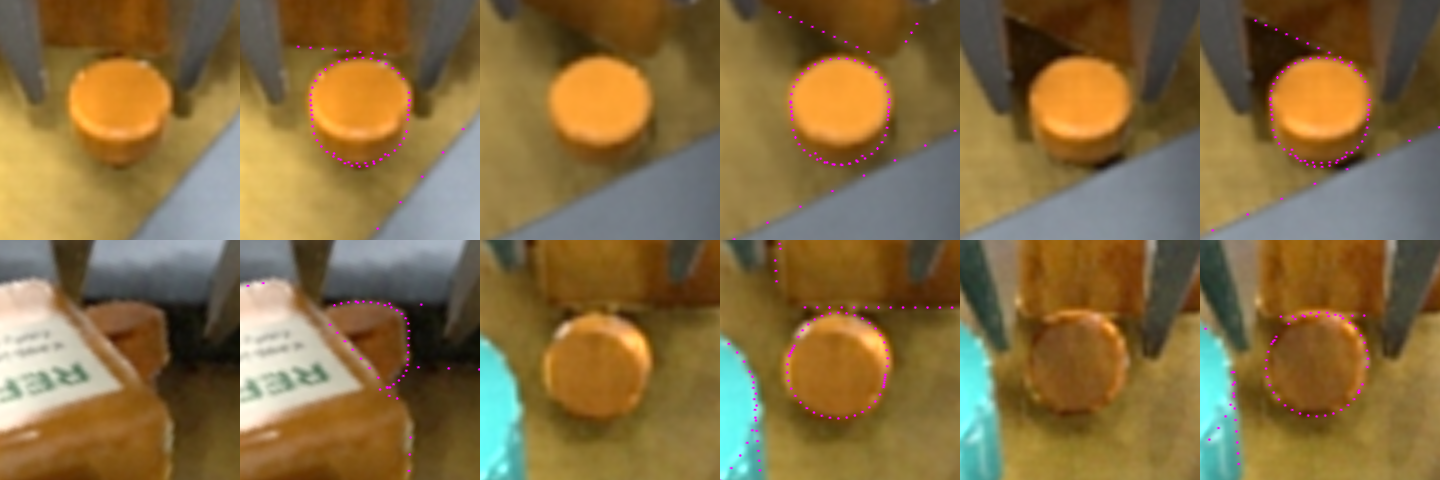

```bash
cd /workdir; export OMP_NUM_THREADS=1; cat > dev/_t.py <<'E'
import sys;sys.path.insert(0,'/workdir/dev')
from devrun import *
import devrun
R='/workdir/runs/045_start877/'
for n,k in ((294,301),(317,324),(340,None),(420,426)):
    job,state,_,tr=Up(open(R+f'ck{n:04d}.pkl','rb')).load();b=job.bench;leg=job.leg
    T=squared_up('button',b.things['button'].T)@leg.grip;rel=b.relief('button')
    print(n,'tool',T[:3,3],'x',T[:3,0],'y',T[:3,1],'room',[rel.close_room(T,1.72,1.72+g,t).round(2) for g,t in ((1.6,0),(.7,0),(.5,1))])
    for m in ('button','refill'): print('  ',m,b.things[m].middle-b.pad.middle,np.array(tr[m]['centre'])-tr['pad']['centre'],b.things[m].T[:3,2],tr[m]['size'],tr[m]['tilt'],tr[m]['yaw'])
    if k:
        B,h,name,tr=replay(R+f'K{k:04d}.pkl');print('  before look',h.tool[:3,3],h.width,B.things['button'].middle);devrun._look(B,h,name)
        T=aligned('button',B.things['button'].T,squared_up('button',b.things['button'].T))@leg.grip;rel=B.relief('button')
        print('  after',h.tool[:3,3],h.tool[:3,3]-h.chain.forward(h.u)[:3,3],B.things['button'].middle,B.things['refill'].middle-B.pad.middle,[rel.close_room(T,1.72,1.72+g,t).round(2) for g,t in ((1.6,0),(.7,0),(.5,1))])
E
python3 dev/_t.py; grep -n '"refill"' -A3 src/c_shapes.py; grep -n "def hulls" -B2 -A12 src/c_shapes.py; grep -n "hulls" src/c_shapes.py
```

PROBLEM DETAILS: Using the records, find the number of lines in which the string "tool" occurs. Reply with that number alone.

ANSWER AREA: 3